As well as making recommendations for structural reform, the report features eight case studies spanning the creative arts, mentoring, justice reinvestment, climate activism, LGBTQ+SB rights, language innovations, suicide prevention, and the structural reform of mental health services.
The case studies showcase “the essential role of Aboriginal and Torres Strait Islander led decision-making and self-determination in shaping a vision of health and well-being, built upon a strong cultural foundation”, Oscar and Briscoe write.
Many, like Queensland-based Youth Verdict – who took on Clive Palmer’s massive Galilee Coal Project – highlight the leadership of a “new generation of hands-on activists” while others demonstrate how a focus on young people’s concerns and aspirations “can be powerful drivers of positive change”.
Briscoe told the launch:
This report highlights again that achieving positive, lasting change requires a formula too simple to ignore: Value our cultures, engage our leadership, share the power and let us lead decisions about matters that affect us.”
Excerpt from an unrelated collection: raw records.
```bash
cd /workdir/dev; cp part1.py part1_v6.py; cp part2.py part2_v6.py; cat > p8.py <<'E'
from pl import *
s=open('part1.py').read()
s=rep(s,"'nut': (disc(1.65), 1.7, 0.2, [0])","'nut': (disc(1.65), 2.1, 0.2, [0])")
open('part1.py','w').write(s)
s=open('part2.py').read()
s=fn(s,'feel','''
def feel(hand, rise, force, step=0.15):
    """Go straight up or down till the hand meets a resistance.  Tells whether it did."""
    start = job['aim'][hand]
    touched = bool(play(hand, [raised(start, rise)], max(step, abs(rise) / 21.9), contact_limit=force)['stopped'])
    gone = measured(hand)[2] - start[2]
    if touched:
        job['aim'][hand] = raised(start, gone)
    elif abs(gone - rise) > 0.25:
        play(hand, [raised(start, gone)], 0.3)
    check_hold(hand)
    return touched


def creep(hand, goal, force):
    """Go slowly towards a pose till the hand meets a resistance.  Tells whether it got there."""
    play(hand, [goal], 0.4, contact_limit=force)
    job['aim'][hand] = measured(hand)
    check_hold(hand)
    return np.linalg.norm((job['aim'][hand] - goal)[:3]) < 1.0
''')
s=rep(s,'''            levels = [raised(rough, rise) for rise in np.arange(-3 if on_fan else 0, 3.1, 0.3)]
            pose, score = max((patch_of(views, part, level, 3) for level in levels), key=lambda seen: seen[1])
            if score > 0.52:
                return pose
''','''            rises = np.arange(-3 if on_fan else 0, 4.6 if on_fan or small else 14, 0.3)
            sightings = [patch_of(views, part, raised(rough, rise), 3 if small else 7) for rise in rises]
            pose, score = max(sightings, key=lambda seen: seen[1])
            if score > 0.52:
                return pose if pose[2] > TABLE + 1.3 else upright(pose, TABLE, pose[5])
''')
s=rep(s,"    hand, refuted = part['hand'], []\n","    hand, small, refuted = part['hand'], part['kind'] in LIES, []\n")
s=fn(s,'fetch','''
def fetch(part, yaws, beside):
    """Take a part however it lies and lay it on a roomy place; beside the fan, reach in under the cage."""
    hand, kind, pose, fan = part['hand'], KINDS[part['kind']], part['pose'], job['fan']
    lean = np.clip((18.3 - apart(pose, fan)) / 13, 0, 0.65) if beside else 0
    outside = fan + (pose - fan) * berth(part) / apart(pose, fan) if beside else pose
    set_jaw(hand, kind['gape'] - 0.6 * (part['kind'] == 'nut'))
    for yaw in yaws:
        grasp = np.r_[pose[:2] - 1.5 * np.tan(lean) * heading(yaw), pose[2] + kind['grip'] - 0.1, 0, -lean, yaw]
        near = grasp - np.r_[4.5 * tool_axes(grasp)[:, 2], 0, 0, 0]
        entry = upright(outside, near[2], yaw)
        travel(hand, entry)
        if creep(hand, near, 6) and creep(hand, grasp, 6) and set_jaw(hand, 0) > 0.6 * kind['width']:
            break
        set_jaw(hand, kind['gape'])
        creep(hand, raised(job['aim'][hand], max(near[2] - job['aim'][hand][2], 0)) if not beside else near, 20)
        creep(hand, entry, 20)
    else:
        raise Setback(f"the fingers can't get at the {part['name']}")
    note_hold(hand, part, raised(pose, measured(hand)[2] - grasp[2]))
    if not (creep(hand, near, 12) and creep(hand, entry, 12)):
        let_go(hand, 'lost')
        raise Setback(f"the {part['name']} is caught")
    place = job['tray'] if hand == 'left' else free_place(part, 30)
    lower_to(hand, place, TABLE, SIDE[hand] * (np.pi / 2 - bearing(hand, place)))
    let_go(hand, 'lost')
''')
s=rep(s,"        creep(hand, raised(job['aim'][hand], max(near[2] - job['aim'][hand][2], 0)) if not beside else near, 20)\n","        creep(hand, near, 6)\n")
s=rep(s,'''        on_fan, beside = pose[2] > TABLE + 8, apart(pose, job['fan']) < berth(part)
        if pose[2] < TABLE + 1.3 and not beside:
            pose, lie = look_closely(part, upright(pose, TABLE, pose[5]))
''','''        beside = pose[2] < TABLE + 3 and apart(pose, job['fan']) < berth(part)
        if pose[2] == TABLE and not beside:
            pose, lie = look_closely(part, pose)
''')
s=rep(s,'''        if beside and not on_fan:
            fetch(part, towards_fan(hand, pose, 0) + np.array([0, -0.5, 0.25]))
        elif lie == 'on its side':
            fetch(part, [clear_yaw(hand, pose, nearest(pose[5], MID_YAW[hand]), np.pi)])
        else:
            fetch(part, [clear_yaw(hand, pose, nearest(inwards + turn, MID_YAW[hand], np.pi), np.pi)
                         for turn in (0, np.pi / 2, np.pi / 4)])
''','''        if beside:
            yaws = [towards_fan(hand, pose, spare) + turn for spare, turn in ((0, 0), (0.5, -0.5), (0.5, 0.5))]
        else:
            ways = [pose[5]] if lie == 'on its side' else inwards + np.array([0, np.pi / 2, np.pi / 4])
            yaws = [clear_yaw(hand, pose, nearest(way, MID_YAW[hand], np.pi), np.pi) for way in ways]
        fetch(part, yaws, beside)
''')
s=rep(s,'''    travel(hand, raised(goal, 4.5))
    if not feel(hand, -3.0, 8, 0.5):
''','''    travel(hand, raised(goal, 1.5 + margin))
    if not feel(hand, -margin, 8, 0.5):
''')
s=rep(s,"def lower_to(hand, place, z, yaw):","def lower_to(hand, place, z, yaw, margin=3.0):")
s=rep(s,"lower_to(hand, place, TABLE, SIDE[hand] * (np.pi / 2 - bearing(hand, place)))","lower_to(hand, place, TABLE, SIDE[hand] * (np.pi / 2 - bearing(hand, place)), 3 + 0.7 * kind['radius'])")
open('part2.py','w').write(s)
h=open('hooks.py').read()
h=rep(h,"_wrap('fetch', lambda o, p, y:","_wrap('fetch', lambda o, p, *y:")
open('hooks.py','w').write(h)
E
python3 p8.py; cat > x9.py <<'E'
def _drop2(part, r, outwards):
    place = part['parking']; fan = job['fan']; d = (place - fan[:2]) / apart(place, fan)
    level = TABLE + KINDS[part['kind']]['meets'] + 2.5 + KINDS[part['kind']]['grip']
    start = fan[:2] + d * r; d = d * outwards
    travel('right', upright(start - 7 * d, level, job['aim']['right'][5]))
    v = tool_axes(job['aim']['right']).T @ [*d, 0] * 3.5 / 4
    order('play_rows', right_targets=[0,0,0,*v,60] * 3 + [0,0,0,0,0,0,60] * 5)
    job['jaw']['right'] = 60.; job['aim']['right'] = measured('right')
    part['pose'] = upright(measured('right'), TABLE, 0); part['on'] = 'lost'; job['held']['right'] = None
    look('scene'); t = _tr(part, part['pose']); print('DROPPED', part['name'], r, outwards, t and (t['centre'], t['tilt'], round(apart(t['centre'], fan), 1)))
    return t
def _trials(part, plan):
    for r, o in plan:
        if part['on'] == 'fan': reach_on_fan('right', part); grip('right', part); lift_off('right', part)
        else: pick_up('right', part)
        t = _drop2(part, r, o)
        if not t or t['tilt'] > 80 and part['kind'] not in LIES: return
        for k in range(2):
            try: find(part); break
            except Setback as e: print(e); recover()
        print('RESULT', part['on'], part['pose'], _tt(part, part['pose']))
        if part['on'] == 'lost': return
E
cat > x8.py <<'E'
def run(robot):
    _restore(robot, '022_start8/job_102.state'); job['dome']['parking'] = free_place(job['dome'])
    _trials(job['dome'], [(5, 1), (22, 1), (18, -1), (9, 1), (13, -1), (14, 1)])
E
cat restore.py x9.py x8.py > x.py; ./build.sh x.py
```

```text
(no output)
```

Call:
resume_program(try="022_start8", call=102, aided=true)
Read the Close the Gap summary report or the full report, and you can watch the launch event here.
Focus
The report calls for new policies/frameworks on culture and the climate emergency and highlights how so many important Aboriginal and Torres Strait Islander strategies or reports lie on shelves gathering dust. It recommends a number that need attention and accelerated work, including:
- National Agreement on Closing the Gap priorities and reform focus areas
- the National Aboriginal and Torres Strait Islander Health Plan 2021–2031, and the National Aboriginal and Torres Strait Islander Health Workforce Strategic Framework and Implementation Plan 2021–2031
- Aboriginal and Torres Strait Islander Suicide Prevention Evaluation Project
- Social Justice Commissioner June Oscar’s Wiyi Yani U Thangani (Women’s Voices): Securing Our Rights, Securing Our Future Report
- Uluru Statement from the Heart
- the United Nations Declaration on the Rights of Indigenous Peoples (UNDRIP), calling for it to be embedded into Aboriginal and Torres Strait Islander affairs, and in Australian law, regulations, policies, and administrative practices, and
- urgent action to raise the age of criminal responsibility in Australia from ten to 14, arguing that the current age is “is racially discriminatory, with much greater impacts on Aboriginal and Torres Strait Islander children and young people than on their non-Indigenous peers”.
Culture and climate
The report says the Close the Gap Alliance welcomed the Australian Government’s launch in January of its National Cultural Policy—Revive: a 5-year plan to renew and revive Australia’s arts, entertainment and cultural sector that included significant support for the Aboriginal and Torres Strait Islander creative economy and languages.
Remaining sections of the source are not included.